The spiders were there, but in much fewer numbers and spread much more thinly. They were also generally smaller, and so Aspar and Winna made their way down through them with relatively few anxious moments. Finally, reluctantly, As-par dropped around twice his height from the last branch onto the leaf mold that covered the ground, avoiding the patches of white, whisklike growth that might hide more many-legged predators.

A moment later, he caught Winna as she followed him down.

More than ever it seemed like a cave. The trunks of the thorn trees were massive in girth, but spaced wide apart. The result was like a gigantic, low-roofed hall with many pillars.
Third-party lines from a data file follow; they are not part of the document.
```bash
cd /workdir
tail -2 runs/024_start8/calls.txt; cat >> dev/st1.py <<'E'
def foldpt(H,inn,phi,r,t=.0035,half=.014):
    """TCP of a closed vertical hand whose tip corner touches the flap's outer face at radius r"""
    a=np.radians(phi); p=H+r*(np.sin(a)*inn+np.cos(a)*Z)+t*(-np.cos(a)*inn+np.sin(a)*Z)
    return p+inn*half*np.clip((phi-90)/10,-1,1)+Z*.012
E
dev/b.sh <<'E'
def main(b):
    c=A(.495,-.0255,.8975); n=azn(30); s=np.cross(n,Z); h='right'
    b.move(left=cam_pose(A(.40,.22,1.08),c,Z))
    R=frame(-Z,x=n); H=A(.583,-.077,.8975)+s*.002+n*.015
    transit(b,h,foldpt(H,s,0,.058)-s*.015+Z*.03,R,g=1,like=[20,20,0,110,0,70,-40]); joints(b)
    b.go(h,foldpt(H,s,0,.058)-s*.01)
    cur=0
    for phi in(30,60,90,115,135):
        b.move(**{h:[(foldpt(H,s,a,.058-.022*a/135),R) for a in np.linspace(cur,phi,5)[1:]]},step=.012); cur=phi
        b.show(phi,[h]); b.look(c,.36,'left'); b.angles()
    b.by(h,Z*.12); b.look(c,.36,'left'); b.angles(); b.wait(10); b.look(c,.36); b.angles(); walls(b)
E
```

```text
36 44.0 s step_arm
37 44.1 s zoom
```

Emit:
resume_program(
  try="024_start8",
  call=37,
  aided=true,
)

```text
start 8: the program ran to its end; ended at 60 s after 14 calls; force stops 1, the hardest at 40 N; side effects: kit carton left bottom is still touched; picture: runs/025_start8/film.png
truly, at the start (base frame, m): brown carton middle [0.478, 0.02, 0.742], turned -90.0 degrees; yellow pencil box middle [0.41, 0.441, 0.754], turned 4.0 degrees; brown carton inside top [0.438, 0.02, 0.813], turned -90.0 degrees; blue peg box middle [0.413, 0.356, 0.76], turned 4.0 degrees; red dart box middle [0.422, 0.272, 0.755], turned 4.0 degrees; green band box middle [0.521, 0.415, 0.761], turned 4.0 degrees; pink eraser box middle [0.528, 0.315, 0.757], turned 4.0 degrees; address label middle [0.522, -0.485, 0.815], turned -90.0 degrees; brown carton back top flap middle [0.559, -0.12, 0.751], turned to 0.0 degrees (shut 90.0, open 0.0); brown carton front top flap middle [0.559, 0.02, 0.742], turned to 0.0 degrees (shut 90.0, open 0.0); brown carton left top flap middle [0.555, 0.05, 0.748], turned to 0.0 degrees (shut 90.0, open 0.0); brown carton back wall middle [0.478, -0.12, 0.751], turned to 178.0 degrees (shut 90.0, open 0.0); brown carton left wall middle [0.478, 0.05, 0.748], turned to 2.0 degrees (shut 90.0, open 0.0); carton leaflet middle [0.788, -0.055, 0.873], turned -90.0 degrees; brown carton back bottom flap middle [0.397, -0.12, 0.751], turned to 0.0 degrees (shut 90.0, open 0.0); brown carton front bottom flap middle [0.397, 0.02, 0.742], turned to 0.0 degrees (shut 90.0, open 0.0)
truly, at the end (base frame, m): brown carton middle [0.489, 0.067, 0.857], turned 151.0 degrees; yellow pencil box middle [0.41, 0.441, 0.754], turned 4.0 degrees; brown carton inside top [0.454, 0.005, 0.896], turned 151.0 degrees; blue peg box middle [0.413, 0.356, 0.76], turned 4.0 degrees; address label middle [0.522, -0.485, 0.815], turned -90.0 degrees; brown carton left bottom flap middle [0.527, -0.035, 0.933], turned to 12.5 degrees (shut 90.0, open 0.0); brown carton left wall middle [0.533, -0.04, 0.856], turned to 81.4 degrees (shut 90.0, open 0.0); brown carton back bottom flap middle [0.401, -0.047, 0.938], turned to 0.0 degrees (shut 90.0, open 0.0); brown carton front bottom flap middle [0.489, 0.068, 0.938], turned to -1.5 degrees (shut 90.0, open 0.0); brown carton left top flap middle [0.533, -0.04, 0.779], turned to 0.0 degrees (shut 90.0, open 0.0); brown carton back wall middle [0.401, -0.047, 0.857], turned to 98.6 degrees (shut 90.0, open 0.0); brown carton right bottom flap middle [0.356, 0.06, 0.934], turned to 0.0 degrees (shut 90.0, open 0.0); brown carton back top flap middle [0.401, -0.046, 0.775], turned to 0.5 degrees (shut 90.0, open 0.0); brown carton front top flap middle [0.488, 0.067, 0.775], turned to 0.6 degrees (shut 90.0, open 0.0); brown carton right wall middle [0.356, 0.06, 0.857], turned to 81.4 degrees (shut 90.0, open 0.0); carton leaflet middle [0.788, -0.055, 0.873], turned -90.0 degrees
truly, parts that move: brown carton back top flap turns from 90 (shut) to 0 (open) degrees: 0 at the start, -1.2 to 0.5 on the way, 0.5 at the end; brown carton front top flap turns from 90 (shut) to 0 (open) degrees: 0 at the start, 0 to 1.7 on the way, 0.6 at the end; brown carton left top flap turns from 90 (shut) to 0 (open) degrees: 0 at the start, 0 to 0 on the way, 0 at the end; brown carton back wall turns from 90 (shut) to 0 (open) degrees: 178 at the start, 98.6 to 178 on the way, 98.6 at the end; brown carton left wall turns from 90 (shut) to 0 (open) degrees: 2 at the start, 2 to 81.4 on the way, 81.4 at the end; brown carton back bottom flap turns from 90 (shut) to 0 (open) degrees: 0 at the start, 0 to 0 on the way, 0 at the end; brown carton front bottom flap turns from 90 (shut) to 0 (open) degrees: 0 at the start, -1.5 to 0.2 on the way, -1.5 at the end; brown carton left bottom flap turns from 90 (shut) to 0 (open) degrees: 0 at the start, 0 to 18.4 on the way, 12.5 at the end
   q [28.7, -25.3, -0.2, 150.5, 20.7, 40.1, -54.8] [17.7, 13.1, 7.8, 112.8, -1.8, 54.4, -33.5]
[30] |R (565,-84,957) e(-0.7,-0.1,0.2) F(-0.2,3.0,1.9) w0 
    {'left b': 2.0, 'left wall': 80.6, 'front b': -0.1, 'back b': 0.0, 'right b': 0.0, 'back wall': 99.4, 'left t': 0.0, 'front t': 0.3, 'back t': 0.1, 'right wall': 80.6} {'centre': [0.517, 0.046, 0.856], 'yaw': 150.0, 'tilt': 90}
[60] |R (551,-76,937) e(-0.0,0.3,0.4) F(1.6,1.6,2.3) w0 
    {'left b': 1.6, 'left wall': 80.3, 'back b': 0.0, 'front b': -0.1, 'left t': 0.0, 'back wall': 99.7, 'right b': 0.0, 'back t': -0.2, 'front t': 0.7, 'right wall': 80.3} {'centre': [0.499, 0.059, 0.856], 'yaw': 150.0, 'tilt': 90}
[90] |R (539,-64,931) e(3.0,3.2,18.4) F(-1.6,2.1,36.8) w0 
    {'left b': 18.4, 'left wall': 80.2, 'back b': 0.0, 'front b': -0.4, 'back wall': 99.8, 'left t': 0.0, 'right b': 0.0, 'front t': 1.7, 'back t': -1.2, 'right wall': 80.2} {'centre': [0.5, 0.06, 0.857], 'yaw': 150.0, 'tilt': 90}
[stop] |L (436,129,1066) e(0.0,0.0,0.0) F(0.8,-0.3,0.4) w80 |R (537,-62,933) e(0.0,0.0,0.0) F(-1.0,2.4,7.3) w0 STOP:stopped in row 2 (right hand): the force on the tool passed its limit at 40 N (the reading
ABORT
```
A very dark hall, and from the way they had come, from the heart of that darkness, Aspar smelled something fetid.

“Come on,” he said. “Let’s hurry.”

They more or less ran. Aspar strung his bow, brandishing it in front in case of spiderwebs they might not see. The ground was level and flat and deep with mold. It smelled like centipede, like the underside of a piece of rotting bark.

As the light faded, the tree trunks grew taller, but Aspar still saw no end to them. Finally, desperate, his back itching and the smell of autumn leaves filling his nostrils, he noticed one tree with a large hollow in it.

“If this forest has an end, we won’t find it before nightfall,” he told Winna. “This is the best we can do.”